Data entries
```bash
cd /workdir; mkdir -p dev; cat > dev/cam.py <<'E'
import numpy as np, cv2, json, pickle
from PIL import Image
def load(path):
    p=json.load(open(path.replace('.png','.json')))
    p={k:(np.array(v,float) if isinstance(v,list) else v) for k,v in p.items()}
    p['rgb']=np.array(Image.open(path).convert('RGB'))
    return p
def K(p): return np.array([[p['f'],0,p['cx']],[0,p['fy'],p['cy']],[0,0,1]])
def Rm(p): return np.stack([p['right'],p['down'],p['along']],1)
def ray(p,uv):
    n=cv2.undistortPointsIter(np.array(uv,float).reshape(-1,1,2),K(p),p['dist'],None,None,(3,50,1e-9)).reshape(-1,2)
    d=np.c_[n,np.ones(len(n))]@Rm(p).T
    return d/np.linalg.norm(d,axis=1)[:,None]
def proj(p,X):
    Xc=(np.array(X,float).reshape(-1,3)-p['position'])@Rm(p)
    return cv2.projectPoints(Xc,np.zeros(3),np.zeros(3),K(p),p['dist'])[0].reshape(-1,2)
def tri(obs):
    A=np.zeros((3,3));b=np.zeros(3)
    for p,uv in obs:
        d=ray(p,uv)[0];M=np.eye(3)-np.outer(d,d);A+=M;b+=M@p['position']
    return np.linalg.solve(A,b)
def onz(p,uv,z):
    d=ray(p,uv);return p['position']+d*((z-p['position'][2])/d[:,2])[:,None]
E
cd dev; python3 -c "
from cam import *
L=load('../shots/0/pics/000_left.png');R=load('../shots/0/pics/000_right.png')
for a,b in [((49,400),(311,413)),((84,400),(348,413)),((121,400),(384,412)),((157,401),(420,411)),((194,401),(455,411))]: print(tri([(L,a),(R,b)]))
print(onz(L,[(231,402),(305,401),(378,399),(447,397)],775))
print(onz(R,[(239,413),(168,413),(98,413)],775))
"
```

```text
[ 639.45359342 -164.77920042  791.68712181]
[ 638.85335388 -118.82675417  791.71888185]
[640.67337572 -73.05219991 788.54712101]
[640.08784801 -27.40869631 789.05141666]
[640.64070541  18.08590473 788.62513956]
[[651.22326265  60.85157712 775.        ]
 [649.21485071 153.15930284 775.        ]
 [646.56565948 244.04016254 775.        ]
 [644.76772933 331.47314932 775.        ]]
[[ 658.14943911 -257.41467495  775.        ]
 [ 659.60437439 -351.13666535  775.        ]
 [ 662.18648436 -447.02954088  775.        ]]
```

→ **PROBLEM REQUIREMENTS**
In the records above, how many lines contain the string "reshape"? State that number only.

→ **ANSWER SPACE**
3